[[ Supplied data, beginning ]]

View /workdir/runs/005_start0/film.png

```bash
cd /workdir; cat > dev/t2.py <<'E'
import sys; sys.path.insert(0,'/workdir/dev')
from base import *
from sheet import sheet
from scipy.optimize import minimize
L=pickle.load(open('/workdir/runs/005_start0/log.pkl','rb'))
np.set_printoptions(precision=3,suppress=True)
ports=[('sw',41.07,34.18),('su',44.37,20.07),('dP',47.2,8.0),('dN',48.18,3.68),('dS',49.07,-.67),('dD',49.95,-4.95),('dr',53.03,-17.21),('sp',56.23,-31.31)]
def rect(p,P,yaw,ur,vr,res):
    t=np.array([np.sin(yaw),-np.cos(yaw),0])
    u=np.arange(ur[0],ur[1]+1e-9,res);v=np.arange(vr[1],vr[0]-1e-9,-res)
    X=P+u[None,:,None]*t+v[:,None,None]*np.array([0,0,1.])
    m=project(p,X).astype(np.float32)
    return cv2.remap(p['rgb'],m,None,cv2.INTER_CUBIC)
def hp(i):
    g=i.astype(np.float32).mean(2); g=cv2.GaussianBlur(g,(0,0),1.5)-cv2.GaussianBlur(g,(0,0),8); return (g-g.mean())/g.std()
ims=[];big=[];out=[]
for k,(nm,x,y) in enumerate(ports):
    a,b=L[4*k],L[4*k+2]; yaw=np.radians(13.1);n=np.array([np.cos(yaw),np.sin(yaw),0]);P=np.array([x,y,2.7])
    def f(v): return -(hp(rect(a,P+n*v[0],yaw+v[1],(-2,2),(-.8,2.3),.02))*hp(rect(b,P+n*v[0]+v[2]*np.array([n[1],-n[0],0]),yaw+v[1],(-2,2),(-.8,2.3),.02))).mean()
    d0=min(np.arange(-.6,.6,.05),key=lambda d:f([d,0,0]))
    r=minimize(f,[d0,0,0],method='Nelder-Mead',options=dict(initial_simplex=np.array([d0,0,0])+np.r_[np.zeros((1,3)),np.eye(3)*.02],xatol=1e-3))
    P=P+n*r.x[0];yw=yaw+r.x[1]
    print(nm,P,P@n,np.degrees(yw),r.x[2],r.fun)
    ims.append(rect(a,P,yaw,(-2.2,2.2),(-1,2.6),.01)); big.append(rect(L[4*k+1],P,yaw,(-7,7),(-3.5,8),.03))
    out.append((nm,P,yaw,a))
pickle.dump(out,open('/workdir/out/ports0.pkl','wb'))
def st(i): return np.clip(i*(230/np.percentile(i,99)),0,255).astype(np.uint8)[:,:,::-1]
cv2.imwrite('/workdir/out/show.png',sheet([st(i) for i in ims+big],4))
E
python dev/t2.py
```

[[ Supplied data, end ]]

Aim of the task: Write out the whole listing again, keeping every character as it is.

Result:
View /workdir/runs/005_start0/film.png

```bash
cd /workdir; cat > dev/t2.py <<'E'
import sys; sys.path.insert(0,'/workdir/dev')
from base import *
from sheet import sheet
from scipy.optimize import minimize
L=pickle.load(open('/workdir/runs/005_start0/log.pkl','rb'))
np.set_printoptions(precision=3,suppress=True)
ports=[('sw',41.07,34.18),('su',44.37,20.07),('dP',47.2,8.0),('dN',48.18,3.68),('dS',49.07,-.67),('dD',49.95,-4.95),('dr',53.03,-17.21),('sp',56.23,-31.31)]
def rect(p,P,yaw,ur,vr,res):
    t=np.array([np.sin(yaw),-np.cos(yaw),0])
    u=np.arange(ur[0],ur[1]+1e-9,res);v=np.arange(vr[1],vr[0]-1e-9,-res)
    X=P+u[None,:,None]*t+v[:,None,None]*np.array([0,0,1.])
    m=project(p,X).astype(np.float32)
    return cv2.remap(p['rgb'],m,None,cv2.INTER_CUBIC)
def hp(i):
    g=i.astype(np.float32).mean(2); g=cv2.GaussianBlur(g,(0,0),1.5)-cv2.GaussianBlur(g,(0,0),8); return (g-g.mean())/g.std()
ims=[];big=[];out=[]
for k,(nm,x,y) in enumerate(ports):
    a,b=L[4*k],L[4*k+2]; yaw=np.radians(13.1);n=np.array([np.cos(yaw),np.sin(yaw),0]);P=np.array([x,y,2.7])
    def f(v): return -(hp(rect(a,P+n*v[0],yaw+v[1],(-2,2),(-.8,2.3),.02))*hp(rect(b,P+n*v[0]+v[2]*np.array([n[1],-n[0],0]),yaw+v[1],(-2,2),(-.8,2.3),.02))).mean()
    d0=min(np.arange(-.6,.6,.05),key=lambda d:f([d,0,0]))
    r=minimize(f,[d0,0,0],method='Nelder-Mead',options=dict(initial_simplex=np.array([d0,0,0])+np.r_[np.zeros((1,3)),np.eye(3)*.02],xatol=1e-3))
    P=P+n*r.x[0];yw=yaw+r.x[1]
    print(nm,P,P@n,np.degrees(yw),r.x[2],r.fun)
    ims.append(rect(a,P,yaw,(-2.2,2.2),(-1,2.6),.01)); big.append(rect(L[4*k+1],P,yaw,(-7,7),(-3.5,8),.03))
    out.append((nm,P,yaw,a))
pickle.dump(out,open('/workdir/out/ports0.pkl','wb'))
def st(i): return np.clip(i*(230/np.percentile(i,99)),0,255).astype(np.uint8)[:,:,::-1]
cv2.imwrite('/workdir/out/show.png',sheet([st(i) for i in ims+big],4))
E
python dev/t2.py
```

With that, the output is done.